8 de marzo de 2009

CUANDO SE APAGUE LA LUZ

Estoy solo en una habitación sin muebles. Solo hay cuatro paredes con la pintura desconchada. Se advierten trazas de un beige oscuro, o de alguna tonalidad pastel. El suelo es de linóleo, oscuro y frío. Lo se porque estoy tumbado sobre él completamente desnudo, expuesto a ojos del mundo aunque nadie pueda verme.
No hay ventanas, tampoco hay una lámpara en el techo, ni siquiera una bombilla, pero aún así la habitación no está a oscuras. En un rincón, en el suelo, una pequeña lámpara de gas está encendida aunque la llama es prácticamente invisible. De ahí proviene la mayor parte de la iluminación. Por la rendija inferior de la única puerta también entra la claridad del día, o quizás sea la iluminación fluorescente de un pasillo. No soy consciente de cuál de estas posibilidades se acerca más a la verdad.
Hace siete días (o tal vez sean siete años) que no recibo visitas. Mi móvil, apagado, yace junto a la lámpara de gas. A su lado hay un pijama blanco y unas zapatillas de casa, pero no hay ropa interior ni calcetines. Me pregunto la razón de este encierro mientras una fuerza invisible me oprime los pulmones.
Me ahogo.
Intento gritar, pero de mi boca solo sale aire.
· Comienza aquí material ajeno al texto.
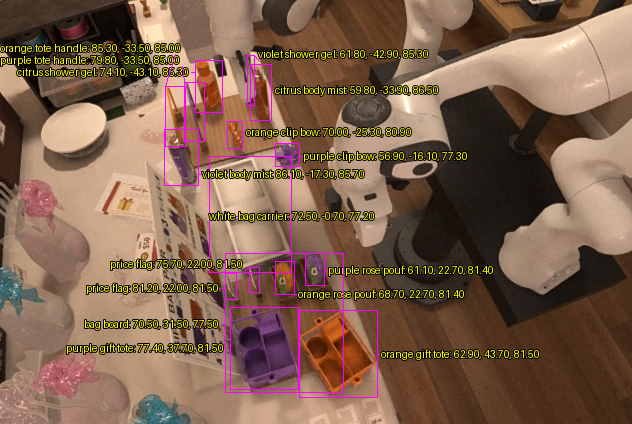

La llama de la lámpara de gas tiembla, creando sombras inquietantes en la habitación vacía. Luego se extingue, dejándome prácticamente a oscuras, en la penumbra de la luz exterior.
Estoy muerto.
La presión en los pulmones crece, al tiempo que escucho el palpitar de mi corazón como si fuese un lejano tambor. Poco a poco este sonido crece, acercándose más a donde me encuentro tirado. Me siento, esperando que algo suceda. El olor a gas resulta relajante, aunque soy consciente de que podría morir al inhalarlo. Me da igual. Había pensado muchas veces en la posibilidad de morir de este modo. En soledad.
El tambor deja de sonar. ¿Estoy muerto, al fin? Me pellizco la prominente barriga, siento el dolor provocado por los impulsos nerviosos. No he muerto, porque en la muerte todo ha de ser paz y alegría. La presión en los pulmones se mantiene estable, el dolor decrece. La puerta se abre y entra ella. Pero me siento solo, aún cuando no deja de entrar gente a mi refugio de soledad y autocompasión.
—¡Escritor! —dice la primera lectora—. Sal de tu letargo.
Niego con un gesto y cierro los ojos. El silencio se apodera de mi refugio. Lloro sin lágrimas porque soy consciente de la multitud que me rodea. No quiero ser vulnerable, no quiero que sepan que estoy deprimido. No quiero que me vean desnudo.
Intento alcanzar el pijama blanco, pero tropiezo con pies y piernas de gente a la que no quiero reconocer. Están todos allí, los buenos y los malos, los cercanos y los lejanos. Son fantasmas, pienso en silencio.
—¡Fantasmas! —grito al fin, furioso.
Abro los ojos y esto solo. Completamente solo en una habitación sin muebles. El suelo es de linóleo, oscuro y frío. Lo se porque estoy tumbado sobre él completamente desnudo, expuesto a ojos del mundo aunque nadie pueda verme.